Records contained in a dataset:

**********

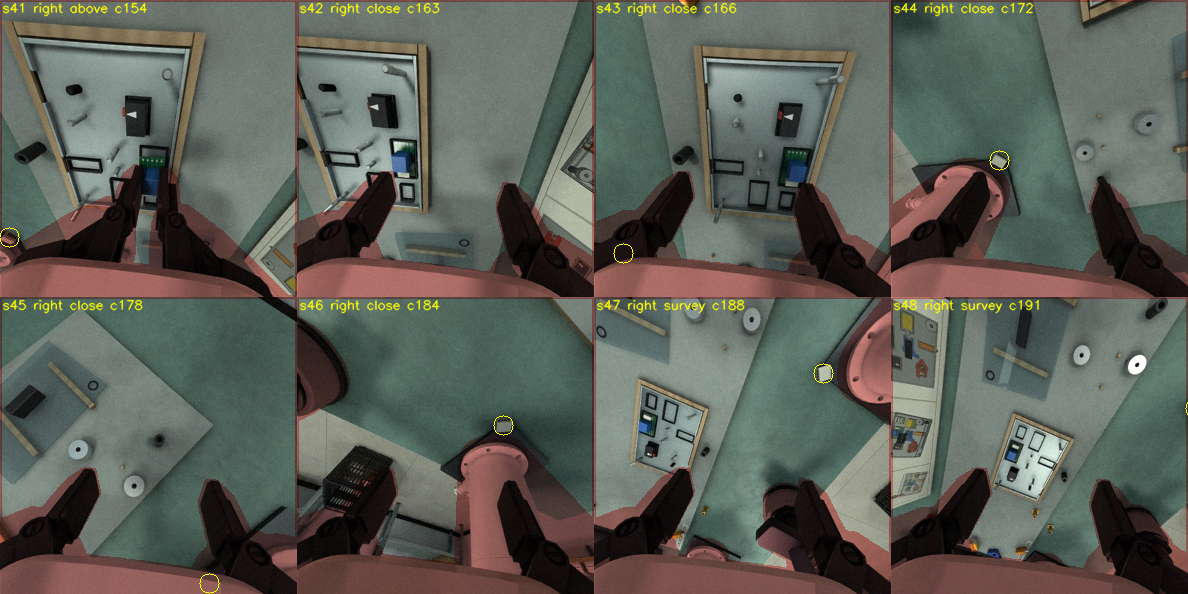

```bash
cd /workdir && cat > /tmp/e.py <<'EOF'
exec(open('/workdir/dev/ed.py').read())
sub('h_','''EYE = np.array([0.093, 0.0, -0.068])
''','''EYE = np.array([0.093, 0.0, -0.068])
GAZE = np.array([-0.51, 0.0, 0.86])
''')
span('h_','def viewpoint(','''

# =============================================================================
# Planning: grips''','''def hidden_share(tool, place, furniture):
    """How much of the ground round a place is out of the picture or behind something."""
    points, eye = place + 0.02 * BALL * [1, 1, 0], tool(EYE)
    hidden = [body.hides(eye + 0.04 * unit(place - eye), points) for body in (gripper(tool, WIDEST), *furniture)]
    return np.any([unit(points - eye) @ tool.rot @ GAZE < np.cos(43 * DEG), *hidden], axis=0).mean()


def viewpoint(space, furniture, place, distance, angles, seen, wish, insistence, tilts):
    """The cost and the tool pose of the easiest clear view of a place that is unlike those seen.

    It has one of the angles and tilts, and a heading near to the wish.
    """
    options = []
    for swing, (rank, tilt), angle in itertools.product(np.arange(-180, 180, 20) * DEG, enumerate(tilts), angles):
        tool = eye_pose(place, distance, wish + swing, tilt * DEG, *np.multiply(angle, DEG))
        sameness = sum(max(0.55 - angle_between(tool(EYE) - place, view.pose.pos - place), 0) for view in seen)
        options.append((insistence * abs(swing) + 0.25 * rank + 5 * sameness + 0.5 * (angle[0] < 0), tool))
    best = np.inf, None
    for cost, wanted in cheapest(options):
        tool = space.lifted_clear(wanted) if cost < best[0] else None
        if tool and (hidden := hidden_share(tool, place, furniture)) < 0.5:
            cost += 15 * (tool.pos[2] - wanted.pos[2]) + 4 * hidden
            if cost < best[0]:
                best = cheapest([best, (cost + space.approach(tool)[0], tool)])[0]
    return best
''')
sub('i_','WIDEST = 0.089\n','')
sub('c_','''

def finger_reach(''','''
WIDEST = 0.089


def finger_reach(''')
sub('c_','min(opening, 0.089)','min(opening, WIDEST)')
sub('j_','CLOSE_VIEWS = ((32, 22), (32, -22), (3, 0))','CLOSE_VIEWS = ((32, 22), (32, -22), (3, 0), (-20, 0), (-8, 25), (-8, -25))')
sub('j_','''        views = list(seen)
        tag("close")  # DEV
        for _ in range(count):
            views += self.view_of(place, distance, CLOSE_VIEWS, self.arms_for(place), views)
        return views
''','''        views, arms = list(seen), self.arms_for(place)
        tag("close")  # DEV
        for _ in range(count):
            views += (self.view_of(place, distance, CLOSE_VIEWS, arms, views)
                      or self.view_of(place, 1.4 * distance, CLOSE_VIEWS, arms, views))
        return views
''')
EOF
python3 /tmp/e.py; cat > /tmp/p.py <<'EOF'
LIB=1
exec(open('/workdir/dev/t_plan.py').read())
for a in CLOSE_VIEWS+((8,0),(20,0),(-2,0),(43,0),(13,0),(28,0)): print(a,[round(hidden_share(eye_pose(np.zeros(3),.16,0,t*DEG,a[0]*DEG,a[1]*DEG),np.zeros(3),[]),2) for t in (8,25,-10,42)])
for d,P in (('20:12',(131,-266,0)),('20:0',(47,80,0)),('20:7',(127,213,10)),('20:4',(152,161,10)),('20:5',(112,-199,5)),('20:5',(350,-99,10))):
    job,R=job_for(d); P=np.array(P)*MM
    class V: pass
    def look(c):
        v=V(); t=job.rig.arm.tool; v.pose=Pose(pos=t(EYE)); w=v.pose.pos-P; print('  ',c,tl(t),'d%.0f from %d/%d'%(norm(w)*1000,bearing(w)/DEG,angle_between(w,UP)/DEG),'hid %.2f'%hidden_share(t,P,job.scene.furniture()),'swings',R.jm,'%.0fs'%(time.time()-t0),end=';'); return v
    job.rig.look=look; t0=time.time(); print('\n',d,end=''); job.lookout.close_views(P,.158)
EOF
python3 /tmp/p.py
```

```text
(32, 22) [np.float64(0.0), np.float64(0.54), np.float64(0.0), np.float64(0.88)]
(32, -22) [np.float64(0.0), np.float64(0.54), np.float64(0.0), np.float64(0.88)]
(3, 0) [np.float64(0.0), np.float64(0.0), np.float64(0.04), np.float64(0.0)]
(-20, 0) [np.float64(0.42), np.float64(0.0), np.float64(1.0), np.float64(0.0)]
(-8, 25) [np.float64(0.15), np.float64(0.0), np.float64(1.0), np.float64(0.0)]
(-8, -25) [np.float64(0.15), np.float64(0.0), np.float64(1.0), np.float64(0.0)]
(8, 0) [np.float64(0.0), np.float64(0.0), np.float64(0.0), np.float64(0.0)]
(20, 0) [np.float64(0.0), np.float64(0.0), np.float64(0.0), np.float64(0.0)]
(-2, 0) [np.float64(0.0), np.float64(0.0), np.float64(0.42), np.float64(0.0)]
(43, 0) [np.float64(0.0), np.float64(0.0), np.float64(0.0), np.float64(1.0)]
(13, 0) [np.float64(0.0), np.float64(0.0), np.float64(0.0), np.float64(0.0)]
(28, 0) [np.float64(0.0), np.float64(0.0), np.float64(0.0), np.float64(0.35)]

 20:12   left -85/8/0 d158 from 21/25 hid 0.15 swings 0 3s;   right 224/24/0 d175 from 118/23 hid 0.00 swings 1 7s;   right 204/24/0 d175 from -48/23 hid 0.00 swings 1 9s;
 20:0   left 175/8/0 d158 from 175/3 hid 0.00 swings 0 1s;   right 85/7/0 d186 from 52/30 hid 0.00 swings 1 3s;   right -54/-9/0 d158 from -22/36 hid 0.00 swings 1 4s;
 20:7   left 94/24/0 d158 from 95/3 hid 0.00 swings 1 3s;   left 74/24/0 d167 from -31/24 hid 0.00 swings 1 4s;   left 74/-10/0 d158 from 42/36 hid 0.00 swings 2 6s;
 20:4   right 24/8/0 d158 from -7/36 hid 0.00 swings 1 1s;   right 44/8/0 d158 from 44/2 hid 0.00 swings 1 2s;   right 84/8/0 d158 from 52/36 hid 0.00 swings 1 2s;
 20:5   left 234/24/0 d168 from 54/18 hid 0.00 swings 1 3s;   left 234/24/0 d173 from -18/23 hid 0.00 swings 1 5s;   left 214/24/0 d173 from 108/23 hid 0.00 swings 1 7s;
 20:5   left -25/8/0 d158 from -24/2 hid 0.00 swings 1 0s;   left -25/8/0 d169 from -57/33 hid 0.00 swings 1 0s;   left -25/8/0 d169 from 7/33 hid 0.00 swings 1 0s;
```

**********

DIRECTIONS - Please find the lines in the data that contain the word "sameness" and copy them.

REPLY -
        sameness = sum(max(0.55 - angle_between(tool(EYE) - place, view.pose.pos - place), 0) for view in seen)
        options.append((insistence * abs(swing) + 0.25 * rank + 5 * sameness + 0.5 * (angle[0] < 0), tool))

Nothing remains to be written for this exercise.